Ball announced during an earnings call Tuesday that it’s expanding manufacturing in the Southeast and Northwest through an acquisition and a new buildout.
Ball acquired Florida Can Manufacturing, which has a beverage can facility in Winter Haven, Florida. The $160 million purchase closed Tuesday morning. “We are purchasing this asset for well below replacement value,” CEO Dan Fisher said during the earnings call.
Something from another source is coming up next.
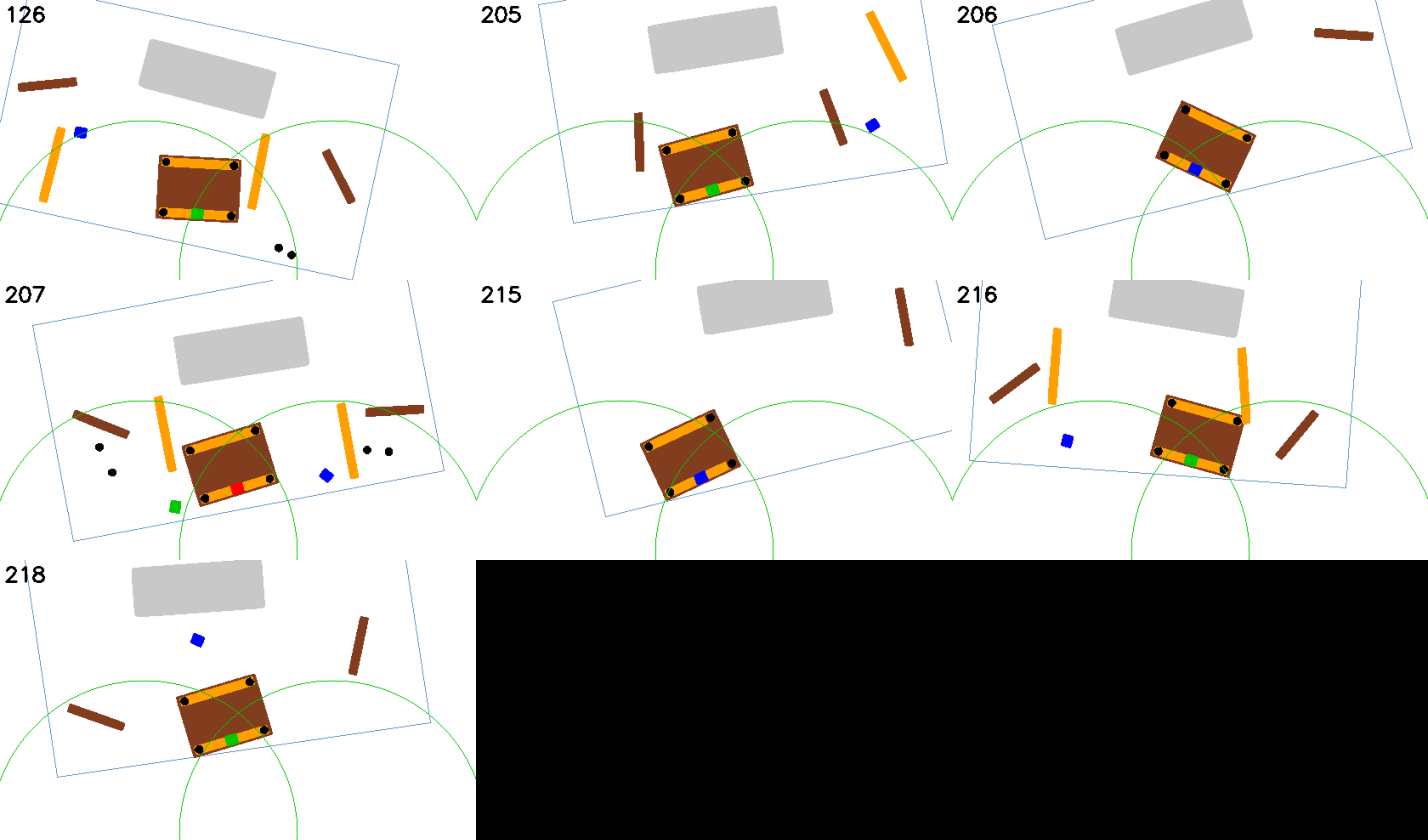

About a year ago, Ball shuttered a can manufacturing facility in the Seattle area, its key production foothold in the Pacific Northwest. Ball said Tuesday it will build a two-line can plant in Oregon. “I've said repeatedly that we didn't want to abandon the Northwest marketplace permanently,” Fisher said.
Together, Ball said these capacity increases “will provide us the fuel for growth we need to deliver on our customers' plans,” Fisher said. This is an effort to meet regional demand and align with where customers are growing, which can lower shipping costs, the company described.
Elsewhere in its business, Ball announced Tuesday it may “pursue alternatives” for its underperforming aluminum cup business. “The growth of the aluminum cups business has not been at the level we initially expected,” Ball noted in its quarterly filing. The business was small enough that it was nested under the company’s non-reportable section in earnings reports; cup sales themselves were not broken out.
The company’s next step “includes an option to form a strategic partnership in early 2025, which is expected to result in deconsolidation of the business by Ball,” Fisher said, noting that the company expects to complete this process in the first quarter.
One analyst on the call noted that, in the past, Ball suggested this business was a $40 million drag on annual earnings.
The expected change could result in an estimated $25 million benefit in 2025. “If we assume that we had talked about $40 million historically and we go through the first quarter, get this transaction done, [it's] probably somewhere around the $25 million that we'd see improvement year-over-year,” said CFO Howard Yu.
Ball elaborated further in its quarterly earnings release that it recorded a $233 million non-cash impairment charge related to the decision to sell its controlling financial interest.
The aluminum cups were intended as a sustainable option at sports stadiums and other large event venues, but they have also been sold via retailers. As of the end of 2023, the president of Ball’s cups business said in an interview that the business was “still in startup mode,” with growth having been delayed by the COVID-19 pandemic’s impact to in-person events. The company has produced cups in Rome, Georgia.
In other M&A news, Ball reported in its quarterly filing that in November 2024, it entered an agreement to sell 41% of its 51% ownership in Ball United Arab Can Manufacturing Co., a production facility in Saudi Arabia. The deal is expected to close in the first half of 2025. Ball expects to gain $80 million when the sale is completed and will retain 10% ownership interest.